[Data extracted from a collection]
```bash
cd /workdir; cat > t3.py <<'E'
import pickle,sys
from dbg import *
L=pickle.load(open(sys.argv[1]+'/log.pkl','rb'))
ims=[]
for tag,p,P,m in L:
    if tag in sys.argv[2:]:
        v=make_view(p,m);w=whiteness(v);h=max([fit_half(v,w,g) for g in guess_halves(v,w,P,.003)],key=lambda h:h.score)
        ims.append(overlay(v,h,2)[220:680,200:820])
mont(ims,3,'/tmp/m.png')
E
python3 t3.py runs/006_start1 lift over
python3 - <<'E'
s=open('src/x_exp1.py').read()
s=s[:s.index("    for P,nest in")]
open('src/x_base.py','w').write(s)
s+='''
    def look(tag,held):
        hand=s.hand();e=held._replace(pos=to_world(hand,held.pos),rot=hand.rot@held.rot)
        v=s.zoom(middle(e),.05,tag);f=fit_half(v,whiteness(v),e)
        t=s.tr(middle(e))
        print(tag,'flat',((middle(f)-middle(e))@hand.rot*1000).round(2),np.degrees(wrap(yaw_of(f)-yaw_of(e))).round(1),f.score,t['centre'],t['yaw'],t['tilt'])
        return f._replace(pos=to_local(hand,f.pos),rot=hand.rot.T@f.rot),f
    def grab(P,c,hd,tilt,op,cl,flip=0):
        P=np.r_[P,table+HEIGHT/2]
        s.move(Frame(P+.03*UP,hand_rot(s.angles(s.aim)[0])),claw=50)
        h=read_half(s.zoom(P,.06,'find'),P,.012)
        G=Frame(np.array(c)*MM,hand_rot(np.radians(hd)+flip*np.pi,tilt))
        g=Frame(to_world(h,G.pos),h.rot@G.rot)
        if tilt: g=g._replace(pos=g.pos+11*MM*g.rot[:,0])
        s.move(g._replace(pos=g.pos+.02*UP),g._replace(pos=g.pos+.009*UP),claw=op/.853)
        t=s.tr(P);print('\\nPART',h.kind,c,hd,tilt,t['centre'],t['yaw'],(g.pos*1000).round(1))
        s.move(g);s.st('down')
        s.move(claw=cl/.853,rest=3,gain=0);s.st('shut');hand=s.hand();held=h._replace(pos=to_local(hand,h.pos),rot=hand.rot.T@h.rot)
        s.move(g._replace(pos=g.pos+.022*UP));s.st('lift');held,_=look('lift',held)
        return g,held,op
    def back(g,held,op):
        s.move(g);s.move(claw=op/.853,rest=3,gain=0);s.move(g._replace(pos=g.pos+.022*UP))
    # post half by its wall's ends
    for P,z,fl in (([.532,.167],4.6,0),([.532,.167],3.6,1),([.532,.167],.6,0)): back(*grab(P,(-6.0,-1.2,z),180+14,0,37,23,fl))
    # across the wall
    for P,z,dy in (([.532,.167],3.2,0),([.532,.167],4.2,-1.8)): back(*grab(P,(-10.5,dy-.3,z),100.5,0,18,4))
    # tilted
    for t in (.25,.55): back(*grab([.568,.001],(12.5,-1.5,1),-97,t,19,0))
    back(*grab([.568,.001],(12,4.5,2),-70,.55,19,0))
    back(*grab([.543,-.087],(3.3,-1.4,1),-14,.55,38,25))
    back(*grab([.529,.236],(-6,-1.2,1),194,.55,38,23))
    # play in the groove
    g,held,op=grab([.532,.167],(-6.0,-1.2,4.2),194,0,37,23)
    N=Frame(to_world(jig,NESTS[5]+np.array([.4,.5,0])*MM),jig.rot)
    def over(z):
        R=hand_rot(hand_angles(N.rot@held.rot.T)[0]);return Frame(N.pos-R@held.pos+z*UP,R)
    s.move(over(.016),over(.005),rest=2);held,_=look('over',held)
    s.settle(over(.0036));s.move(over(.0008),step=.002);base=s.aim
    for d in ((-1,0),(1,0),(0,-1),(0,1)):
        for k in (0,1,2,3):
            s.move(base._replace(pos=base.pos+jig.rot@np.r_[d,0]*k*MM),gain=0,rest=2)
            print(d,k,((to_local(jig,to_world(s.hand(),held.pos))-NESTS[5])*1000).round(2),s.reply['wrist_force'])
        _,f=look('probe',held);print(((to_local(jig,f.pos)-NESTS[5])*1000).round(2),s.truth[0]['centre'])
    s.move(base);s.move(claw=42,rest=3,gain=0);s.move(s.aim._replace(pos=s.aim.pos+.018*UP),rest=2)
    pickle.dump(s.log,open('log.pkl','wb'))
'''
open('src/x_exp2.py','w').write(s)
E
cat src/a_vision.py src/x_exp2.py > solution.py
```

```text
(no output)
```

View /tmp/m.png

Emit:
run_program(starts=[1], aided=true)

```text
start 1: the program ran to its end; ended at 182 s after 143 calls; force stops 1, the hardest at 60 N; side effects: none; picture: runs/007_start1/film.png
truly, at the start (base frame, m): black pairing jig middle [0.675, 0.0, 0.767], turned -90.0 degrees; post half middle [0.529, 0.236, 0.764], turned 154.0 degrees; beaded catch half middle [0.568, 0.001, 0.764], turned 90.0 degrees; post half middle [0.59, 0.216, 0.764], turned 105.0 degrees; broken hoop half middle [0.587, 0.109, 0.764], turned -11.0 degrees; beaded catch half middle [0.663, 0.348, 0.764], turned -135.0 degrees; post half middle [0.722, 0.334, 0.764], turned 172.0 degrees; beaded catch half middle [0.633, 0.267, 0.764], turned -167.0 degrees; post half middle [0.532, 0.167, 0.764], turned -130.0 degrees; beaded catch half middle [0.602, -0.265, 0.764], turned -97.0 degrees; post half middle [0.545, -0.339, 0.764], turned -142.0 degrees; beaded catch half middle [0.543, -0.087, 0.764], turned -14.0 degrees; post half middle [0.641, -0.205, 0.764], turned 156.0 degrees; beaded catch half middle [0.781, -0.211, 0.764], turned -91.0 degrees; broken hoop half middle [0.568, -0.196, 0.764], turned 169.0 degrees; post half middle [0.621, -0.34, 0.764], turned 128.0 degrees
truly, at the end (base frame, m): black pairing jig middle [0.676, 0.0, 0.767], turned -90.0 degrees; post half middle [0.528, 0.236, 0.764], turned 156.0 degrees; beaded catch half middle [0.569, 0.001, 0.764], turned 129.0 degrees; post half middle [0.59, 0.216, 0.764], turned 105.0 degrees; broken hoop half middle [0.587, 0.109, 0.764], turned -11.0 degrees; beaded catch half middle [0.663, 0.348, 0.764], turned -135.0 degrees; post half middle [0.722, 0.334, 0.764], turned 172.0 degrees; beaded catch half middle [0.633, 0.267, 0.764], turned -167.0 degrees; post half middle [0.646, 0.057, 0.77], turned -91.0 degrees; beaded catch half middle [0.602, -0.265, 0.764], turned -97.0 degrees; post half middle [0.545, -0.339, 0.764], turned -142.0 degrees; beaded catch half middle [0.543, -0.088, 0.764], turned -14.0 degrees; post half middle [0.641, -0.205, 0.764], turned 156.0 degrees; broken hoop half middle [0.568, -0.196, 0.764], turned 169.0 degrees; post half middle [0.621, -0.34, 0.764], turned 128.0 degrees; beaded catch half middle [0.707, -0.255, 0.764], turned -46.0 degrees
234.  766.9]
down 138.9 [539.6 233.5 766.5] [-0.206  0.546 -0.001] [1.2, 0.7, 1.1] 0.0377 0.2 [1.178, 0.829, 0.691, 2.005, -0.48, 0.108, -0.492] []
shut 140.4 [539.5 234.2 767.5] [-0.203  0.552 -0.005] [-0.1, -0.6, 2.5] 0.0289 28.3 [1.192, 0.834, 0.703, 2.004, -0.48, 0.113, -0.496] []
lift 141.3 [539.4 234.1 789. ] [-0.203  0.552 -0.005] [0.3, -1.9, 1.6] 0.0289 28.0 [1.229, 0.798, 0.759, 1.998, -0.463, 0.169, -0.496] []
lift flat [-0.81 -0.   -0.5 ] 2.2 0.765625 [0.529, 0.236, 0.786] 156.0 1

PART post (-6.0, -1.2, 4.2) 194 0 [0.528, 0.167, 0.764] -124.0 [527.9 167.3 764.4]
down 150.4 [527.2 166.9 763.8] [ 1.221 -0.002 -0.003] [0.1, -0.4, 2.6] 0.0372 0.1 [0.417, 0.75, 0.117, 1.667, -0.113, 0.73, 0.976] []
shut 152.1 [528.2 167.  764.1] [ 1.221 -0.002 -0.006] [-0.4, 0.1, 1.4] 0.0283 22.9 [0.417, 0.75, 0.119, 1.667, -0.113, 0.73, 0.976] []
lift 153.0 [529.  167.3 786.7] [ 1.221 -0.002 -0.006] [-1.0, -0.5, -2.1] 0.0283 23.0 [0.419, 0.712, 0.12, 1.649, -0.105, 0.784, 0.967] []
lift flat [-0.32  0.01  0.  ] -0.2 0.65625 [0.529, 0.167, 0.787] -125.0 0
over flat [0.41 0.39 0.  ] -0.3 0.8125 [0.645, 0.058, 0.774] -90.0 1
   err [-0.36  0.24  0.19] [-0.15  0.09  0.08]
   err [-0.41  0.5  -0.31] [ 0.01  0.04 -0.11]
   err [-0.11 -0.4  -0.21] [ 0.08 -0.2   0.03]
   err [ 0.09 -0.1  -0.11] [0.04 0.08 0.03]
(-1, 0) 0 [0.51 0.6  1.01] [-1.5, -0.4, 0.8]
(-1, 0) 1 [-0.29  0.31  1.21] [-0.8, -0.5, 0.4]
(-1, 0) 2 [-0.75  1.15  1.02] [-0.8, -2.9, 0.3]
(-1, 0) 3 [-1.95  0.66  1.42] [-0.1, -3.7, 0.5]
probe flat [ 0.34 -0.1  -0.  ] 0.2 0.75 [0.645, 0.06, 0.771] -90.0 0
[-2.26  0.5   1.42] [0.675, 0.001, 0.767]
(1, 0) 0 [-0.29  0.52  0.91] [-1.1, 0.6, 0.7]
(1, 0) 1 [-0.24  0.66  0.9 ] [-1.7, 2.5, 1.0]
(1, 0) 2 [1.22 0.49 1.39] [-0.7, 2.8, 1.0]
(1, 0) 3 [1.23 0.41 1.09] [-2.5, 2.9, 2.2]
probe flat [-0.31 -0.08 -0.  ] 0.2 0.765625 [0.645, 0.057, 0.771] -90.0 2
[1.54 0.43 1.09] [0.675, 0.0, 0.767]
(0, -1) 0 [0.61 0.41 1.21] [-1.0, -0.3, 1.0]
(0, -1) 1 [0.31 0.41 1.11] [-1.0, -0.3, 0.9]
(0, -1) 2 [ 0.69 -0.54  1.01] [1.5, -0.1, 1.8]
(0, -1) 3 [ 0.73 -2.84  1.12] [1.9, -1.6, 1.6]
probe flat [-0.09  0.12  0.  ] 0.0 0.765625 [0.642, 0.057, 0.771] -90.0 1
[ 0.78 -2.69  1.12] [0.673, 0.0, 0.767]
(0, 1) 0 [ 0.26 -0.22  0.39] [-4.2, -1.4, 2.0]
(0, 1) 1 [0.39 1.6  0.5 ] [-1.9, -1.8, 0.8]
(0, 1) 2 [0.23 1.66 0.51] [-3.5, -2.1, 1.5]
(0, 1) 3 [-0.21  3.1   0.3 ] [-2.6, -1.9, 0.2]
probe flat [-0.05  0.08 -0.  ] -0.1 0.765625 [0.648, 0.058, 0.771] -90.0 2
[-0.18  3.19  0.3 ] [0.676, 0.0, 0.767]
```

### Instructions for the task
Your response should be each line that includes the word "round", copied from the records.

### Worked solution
        print(tag,'flat',((middle(f)-middle(e))@hand.rot*1000).round(2),np.degrees(wrap(yaw_of(f)-yaw_of(e))).round(1),f.score,t['centre'],t['yaw'],t['tilt'])
        t=s.tr(P);print('\\nPART',h.kind,c,hd,tilt,t['centre'],t['yaw'],(g.pos*1000).round(1))
            print(d,k,((to_local(jig,to_world(s.hand(),held.pos))-NESTS[5])*1000).round(2),s.reply['wrist_force'])
        _,f=look('probe',held);print(((to_local(jig,f.pos)-NESTS[5])*1000).round(2),s.truth[0]['centre'])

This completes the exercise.